By JON GARELICK  |  August 14, 2008

The rock thing is going around a lot in jazz these days, and it’s not really much like the old “jazz-rock fusion,” which was more often about funk jams. The “rock” on display at Newport was about songs. Ratliff has called Scott’s quintet (with guitarist Matt Stevens) the jazz equivalent of Coldplay, and he has a point. Aaron Parks, playing piano with Scott on Saturday, has a new disc very much in the current jazz-rock mold (see “Off the Record,” on page 18). And pianist Marco Benevento’s trio played My Morning Jacket’s “Golden,” Deerhoof’s “Twin Killers” (with a quote from “Rhapsody in Blue”), and Led Zeppelin’s “Friends.” This was bombastic, leadfoot, pedal-to-the-metal instrumental rock. On the last, saxophonist Chris Potter joined as a special guest, and he must have figured, what the hell, it’s a blues — he played his usual kick-ass solo. The twentysomethings beside me in the front row ate it up; I fled.

It’s ironic that one of the persons responsible for the popularity of classic rock being played by a piano trio, Ethan Iverson, is these days touring with Charlie Haden. The duo played the Regattabar last Thursday, and on Saturday, Iverson, Haden, and guitarist Bill Frisell played the Pavilion Stage. I can’t remember the last time I heard the sui generis Frisell do bebop, but here he was playing “My Old Flame” like Jimmy Raney with Stan Getz or something, and Iverson used all that Bad Plus precision and control in the service of song-form classicism, but he also drifted off into a series of scales in a very un-Bad-Plus-like reverie. Haden, meanwhile, took one of the best solos I’ve ever heard from him: it was pure melodic invention, with a minimum of scalar ornamentation, in his deep, singular, one-note-at-a-time vocal style.

In the Newport mixed crowd, it’s always interesting to see what will get over — what will project to the masses on the big main JVC Stage facing the harbor, as well as what will draw people to the Pavilion Stage (400 folding seats plus an easy couple of hundred spillover) and the tiny Waterside Stage (100 seats, plus overflow). It’s also a test of constantly shifting demands on audience attention. When Herbie Hancock’s playing “Rockit,” your ass will move even if you aren’t listening, and when Benevento is playing “Golden,” your foot will stomp even if you hate it.

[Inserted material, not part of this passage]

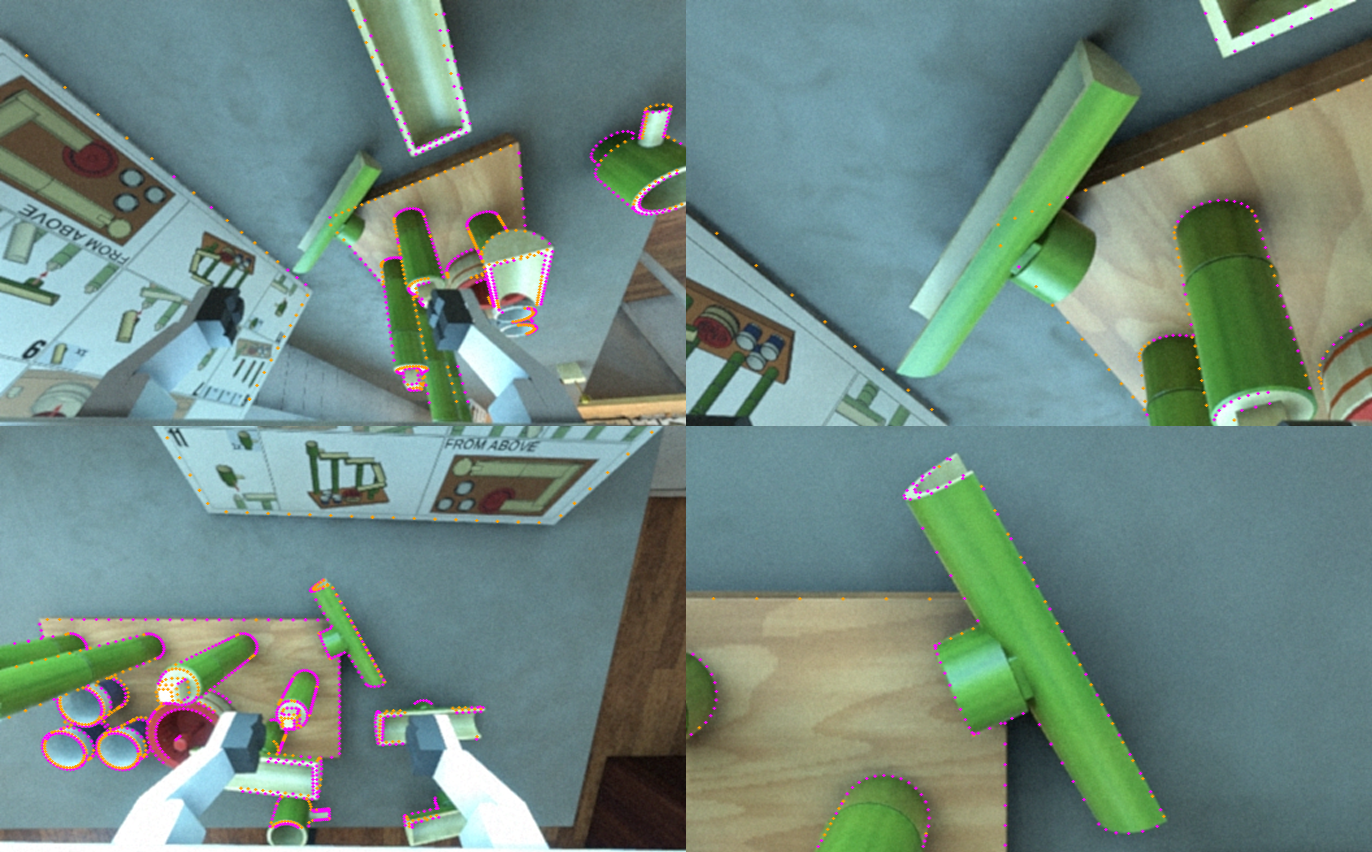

The twentysomething Brit band Empirical played more than an hour of their complicated arrangements, continually shifting meters, rarely settling on a groove you could latch onto, but offering plenty of roiling rhythmic activity and some stunning solos. Still, when I walked over to the Pavilion to check out guitarist Loueke’s powerful trio, I realized how deep was my need for a driving 4/4 that just burned. Fred Wesley played deathless JB funk that put you in awe of its brilliant design (what is the secret that James’s former sidemen seem to have bottled?) at the same time that it had you jumping out of your skin. Chris Potter (who showed up everywhere as a sideman) made abstract funk with his Underground band that burned and grooved without a bass player — Fender Rhodes, drums, and guitar were all it took.